The reason that we have terms like "accepted practice" is because "best practice" is just too damned inconvenient.
--- Quote from: ChadTower on September 18, 2008, 02:52:34 pm ---I don't really agree... a list of random strings of gibberish without context is pretty damn secure. Obfuscation and lack of context is powerful. You may even say it is... encrypted. Now, odds are extremely low that someone with the ability would ever find that thumb drive should he lose it. But if they did, and on a college campus those odds are much higher than elsewhere, there are cracking apps specifically designed to do this particular job. And it's a plug it in, start the process, and leave it there unattended process, which means it is certainly possible. At best the two methods are a push, IMO, unless he's dumb enough to list URLs next to the passwords on his paper.
--- End quote ---
How can you on one hand argue that "a list of random strings of gibberish" is "pretty damn secure", but not see that an "encrypted list of random strings of gibberish" is more secure ?
It's not a push, although the real effective difference may be negligible -- in his case, he is far (!) more likely to get picked off with a keylogger than to have somebody find his ratty piece of paper or decrypt his password repository.
ChadTower:
I'd have more comments but it's a ---smurfy--- day at work and I'm probably way too pissed off about that to keep this level. I'm out. :)
leapinlew:
--- Quote from: ChadTower on September 18, 2008, 02:52:34 pm ---I don't really agree... a list of random strings of gibberish without context is pretty damn secure. Obfuscation and lack of context is powerful. You may even say it is... encrypted.
--- End quote ---
YOU might say it's encrypted, but it's not and we aren't allowed to operate in a "pretty damn secure" environment. There are rules to secure systems. Writing down a password and sticking it to the monitor will get you fired in many environments, and it's against the law in others.

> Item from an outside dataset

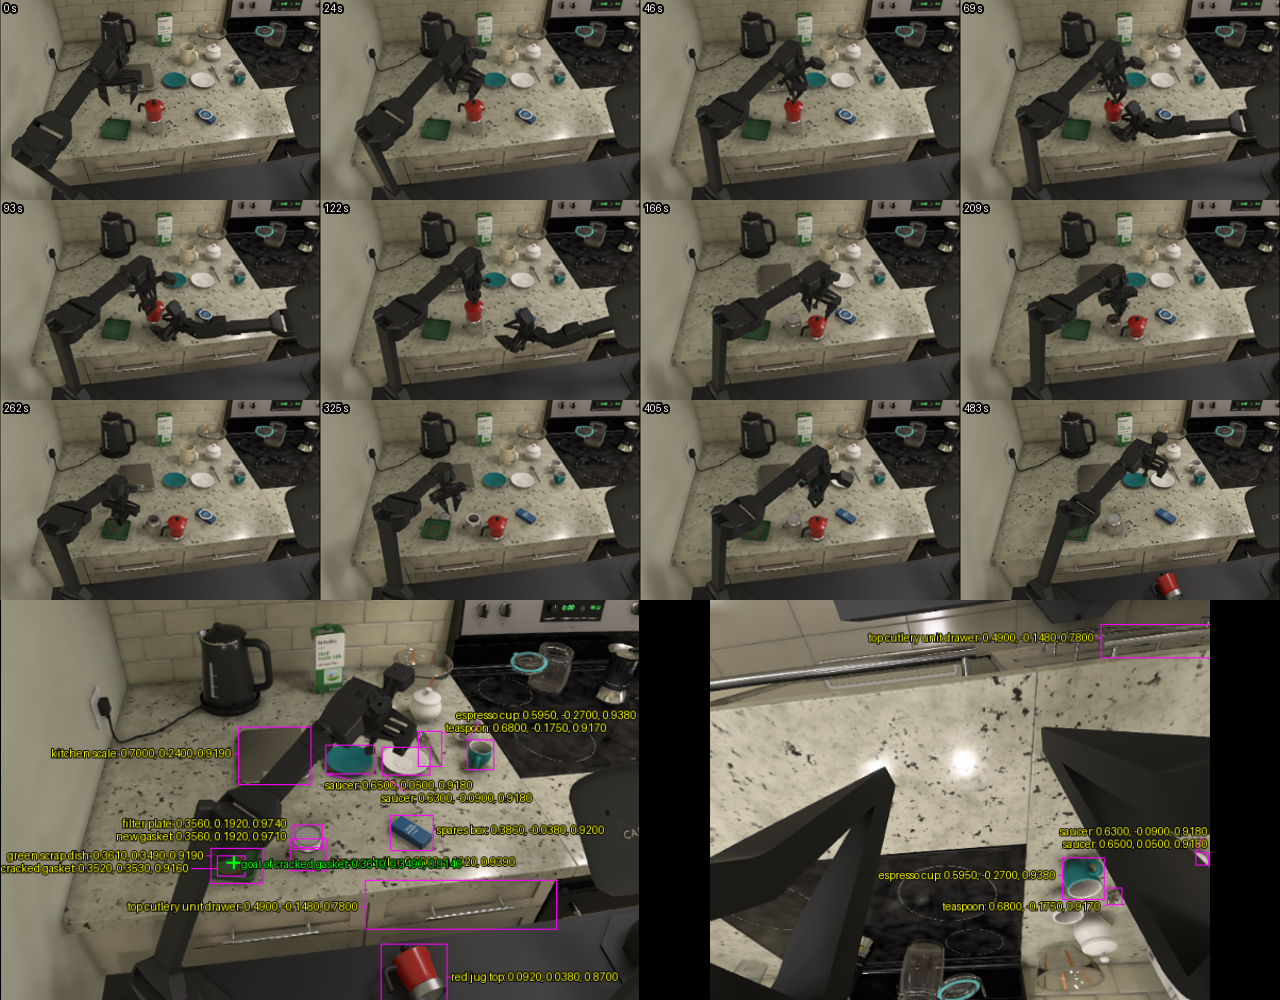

You may have done some corporate security for your company, but some of us have to work within the confines of DCID 6/3, Sarbanes Oxley, Safe Harbor, or HIPAA where logic need not apply.
CheffoJeffo:
--- Quote from: leapinlew on September 18, 2008, 03:43:17 pm ---some of us have to work within the confines of DCID 6/3, Sarbanes Oxley, Safe Harbor, or HIPAA where logic need not apply.
--- End quote ---
:laugh2:
Thanks Lew -- that brought a smile to my face ... as I look forward to my impending SOX audit ... :badmood:
xar256:
--- Quote from: ChadTower on September 18, 2008, 03:40:29 pm ---
I'd have more comments but it's a ---smurfy--- day at work and I'm probably way too pissed off about that to keep this level. I'm out. :)
--- End quote ---
Somehow, I think we'll manage without you on this one. ::)
--- Quote from: patrickl on September 18, 2008, 03:22:15 pm ---Even if you do your best at protecting everything, a rogue website, virus or a hacker might break your security. An unencrypted password list is then completely open. A properly encrypted password repository is not something that you simply break. It would take a brute force attack that can last decades to finish (if you choose that password properly).
--- End quote ---
That's a part of why I recommended Password Safe. It encrypts you Password Database using the Twofish encryption algorithm. Plus there is a U3 version available as well, should you want to keep everything on the key itself.